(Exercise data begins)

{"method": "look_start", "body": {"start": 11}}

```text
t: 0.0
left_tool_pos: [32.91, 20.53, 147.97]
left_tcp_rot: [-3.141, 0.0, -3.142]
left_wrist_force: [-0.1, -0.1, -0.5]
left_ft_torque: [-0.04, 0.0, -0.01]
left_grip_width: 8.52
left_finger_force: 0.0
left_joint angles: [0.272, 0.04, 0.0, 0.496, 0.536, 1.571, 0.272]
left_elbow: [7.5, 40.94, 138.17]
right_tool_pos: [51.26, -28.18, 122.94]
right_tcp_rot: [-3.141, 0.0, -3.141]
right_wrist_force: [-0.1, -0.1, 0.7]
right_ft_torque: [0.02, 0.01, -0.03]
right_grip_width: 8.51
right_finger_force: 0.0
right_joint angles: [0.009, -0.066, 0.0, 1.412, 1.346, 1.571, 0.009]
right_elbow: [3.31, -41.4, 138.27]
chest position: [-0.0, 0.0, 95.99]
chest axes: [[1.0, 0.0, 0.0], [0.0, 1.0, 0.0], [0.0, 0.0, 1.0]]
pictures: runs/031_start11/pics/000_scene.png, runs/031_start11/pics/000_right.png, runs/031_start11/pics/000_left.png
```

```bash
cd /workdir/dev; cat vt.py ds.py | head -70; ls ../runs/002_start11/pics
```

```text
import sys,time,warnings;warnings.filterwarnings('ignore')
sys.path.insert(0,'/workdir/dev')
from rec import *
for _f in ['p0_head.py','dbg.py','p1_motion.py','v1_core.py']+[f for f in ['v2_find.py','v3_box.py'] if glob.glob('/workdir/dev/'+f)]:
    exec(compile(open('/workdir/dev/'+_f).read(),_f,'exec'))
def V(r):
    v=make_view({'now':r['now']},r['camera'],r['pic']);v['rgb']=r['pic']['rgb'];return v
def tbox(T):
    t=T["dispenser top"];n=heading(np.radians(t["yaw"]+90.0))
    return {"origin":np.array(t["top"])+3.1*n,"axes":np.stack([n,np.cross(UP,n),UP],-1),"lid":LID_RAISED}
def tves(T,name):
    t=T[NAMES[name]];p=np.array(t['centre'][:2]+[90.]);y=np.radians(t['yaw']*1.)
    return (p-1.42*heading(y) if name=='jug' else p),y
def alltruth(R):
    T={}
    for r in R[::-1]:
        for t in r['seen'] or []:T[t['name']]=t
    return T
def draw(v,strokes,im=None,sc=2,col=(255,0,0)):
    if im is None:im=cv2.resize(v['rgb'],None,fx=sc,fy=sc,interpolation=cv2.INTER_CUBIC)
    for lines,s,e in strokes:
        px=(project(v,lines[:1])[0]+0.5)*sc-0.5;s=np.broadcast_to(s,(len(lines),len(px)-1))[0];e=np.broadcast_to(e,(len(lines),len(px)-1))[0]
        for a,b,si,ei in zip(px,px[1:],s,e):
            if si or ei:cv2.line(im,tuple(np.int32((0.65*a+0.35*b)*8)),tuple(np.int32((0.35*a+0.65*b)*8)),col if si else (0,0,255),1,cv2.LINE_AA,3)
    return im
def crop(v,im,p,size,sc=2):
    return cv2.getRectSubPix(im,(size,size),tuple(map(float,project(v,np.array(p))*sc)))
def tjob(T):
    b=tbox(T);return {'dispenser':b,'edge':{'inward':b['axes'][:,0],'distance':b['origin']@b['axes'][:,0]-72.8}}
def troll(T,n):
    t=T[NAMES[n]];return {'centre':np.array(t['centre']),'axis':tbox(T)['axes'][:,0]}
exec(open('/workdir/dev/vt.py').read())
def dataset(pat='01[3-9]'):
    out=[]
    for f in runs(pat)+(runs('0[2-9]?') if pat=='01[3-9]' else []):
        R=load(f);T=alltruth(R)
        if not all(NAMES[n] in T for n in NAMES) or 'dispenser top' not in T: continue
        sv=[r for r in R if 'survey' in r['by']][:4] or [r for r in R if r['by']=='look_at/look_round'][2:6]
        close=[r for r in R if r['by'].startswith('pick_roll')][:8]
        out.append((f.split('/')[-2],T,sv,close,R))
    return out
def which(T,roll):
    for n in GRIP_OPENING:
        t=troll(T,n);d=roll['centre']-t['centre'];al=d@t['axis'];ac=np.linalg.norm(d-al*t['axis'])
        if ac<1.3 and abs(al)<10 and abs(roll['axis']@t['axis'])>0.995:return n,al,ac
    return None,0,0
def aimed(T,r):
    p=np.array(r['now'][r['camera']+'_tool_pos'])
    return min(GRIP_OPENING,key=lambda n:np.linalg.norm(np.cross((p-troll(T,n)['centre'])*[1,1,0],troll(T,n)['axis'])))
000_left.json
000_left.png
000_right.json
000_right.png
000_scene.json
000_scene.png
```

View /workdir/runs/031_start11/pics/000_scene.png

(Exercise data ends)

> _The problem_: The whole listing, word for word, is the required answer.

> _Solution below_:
{"method": "look_start", "body": {"start": 11}}

```text
t: 0.0
left_tool_pos: [32.91, 20.53, 147.97]
left_tcp_rot: [-3.141, 0.0, -3.142]
left_wrist_force: [-0.1, -0.1, -0.5]
left_ft_torque: [-0.04, 0.0, -0.01]
left_grip_width: 8.52
left_finger_force: 0.0
left_joint angles: [0.272, 0.04, 0.0, 0.496, 0.536, 1.571, 0.272]
left_elbow: [7.5, 40.94, 138.17]
right_tool_pos: [51.26, -28.18, 122.94]
right_tcp_rot: [-3.141, 0.0, -3.141]
right_wrist_force: [-0.1, -0.1, 0.7]
right_ft_torque: [0.02, 0.01, -0.03]
right_grip_width: 8.51
right_finger_force: 0.0
right_joint angles: [0.009, -0.066, 0.0, 1.412, 1.346, 1.571, 0.009]
right_elbow: [3.31, -41.4, 138.27]
chest position: [-0.0, 0.0, 95.99]
chest axes: [[1.0, 0.0, 0.0], [0.0, 1.0, 0.0], [0.0, 0.0, 1.0]]
pictures: runs/031_start11/pics/000_scene.png, runs/031_start11/pics/000_right.png, runs/031_start11/pics/000_left.png
```

```bash
cd /workdir/dev; cat vt.py ds.py | head -70; ls ../runs/002_start11/pics
```

```text
import sys,time,warnings;warnings.filterwarnings('ignore')
sys.path.insert(0,'/workdir/dev')
from rec import *
for _f in ['p0_head.py','dbg.py','p1_motion.py','v1_core.py']+[f for f in ['v2_find.py','v3_box.py'] if glob.glob('/workdir/dev/'+f)]:
    exec(compile(open('/workdir/dev/'+_f).read(),_f,'exec'))
def V(r):
    v=make_view({'now':r['now']},r['camera'],r['pic']);v['rgb']=r['pic']['rgb'];return v
def tbox(T):
    t=T["dispenser top"];n=heading(np.radians(t["yaw"]+90.0))
    return {"origin":np.array(t["top"])+3.1*n,"axes":np.stack([n,np.cross(UP,n),UP],-1),"lid":LID_RAISED}
def tves(T,name):
    t=T[NAMES[name]];p=np.array(t['centre'][:2]+[90.]);y=np.radians(t['yaw']*1.)
    return (p-1.42*heading(y) if name=='jug' else p),y
def alltruth(R):
    T={}
    for r in R[::-1]:
        for t in r['seen'] or []:T[t['name']]=t
    return T
def draw(v,strokes,im=None,sc=2,col=(255,0,0)):
    if im is None:im=cv2.resize(v['rgb'],None,fx=sc,fy=sc,interpolation=cv2.INTER_CUBIC)
    for lines,s,e in strokes:
        px=(project(v,lines[:1])[0]+0.5)*sc-0.5;s=np.broadcast_to(s,(len(lines),len(px)-1))[0];e=np.broadcast_to(e,(len(lines),len(px)-1))[0]
        for a,b,si,ei in zip(px,px[1:],s,e):
            if si or ei:cv2.line(im,tuple(np.int32((0.65*a+0.35*b)*8)),tuple(np.int32((0.35*a+0.65*b)*8)),col if si else (0,0,255),1,cv2.LINE_AA,3)
    return im
def crop(v,im,p,size,sc=2):
    return cv2.getRectSubPix(im,(size,size),tuple(map(float,project(v,np.array(p))*sc)))
def tjob(T):
    b=tbox(T);return {'dispenser':b,'edge':{'inward':b['axes'][:,0],'distance':b['origin']@b['axes'][:,0]-72.8}}
def troll(T,n):
    t=T[NAMES[n]];return {'centre':np.array(t['centre']),'axis':tbox(T)['axes'][:,0]}
exec(open('/workdir/dev/vt.py').read())
def dataset(pat='01[3-9]'):
    out=[]
    for f in runs(pat)+(runs('0[2-9]?') if pat=='01[3-9]' else []):
        R=load(f);T=alltruth(R)
        if not all(NAMES[n] in T for n in NAMES) or 'dispenser top' not in T: continue
        sv=[r for r in R if 'survey' in r['by']][:4] or [r for r in R if r['by']=='look_at/look_round'][2:6]
        close=[r for r in R if r['by'].startswith('pick_roll')][:8]
        out.append((f.split('/')[-2],T,sv,close,R))
    return out
def which(T,roll):
    for n in GRIP_OPENING:
        t=troll(T,n);d=roll['centre']-t['centre'];al=d@t['axis'];ac=np.linalg.norm(d-al*t['axis'])
        if ac<1.3 and abs(al)<10 and abs(roll['axis']@t['axis'])>0.995:return n,al,ac
    return None,0,0
def aimed(T,r):
    p=np.array(r['now'][r['camera']+'_tool_pos'])
    return min(GRIP_OPENING,key=lambda n:np.linalg.norm(np.cross((p-troll(T,n)['centre'])*[1,1,0],troll(T,n)['axis'])))
000_left.json
000_left.png
000_right.json
000_right.png
000_scene.json
000_scene.png
```

View /workdir/runs/031_start11/pics/000_scene.png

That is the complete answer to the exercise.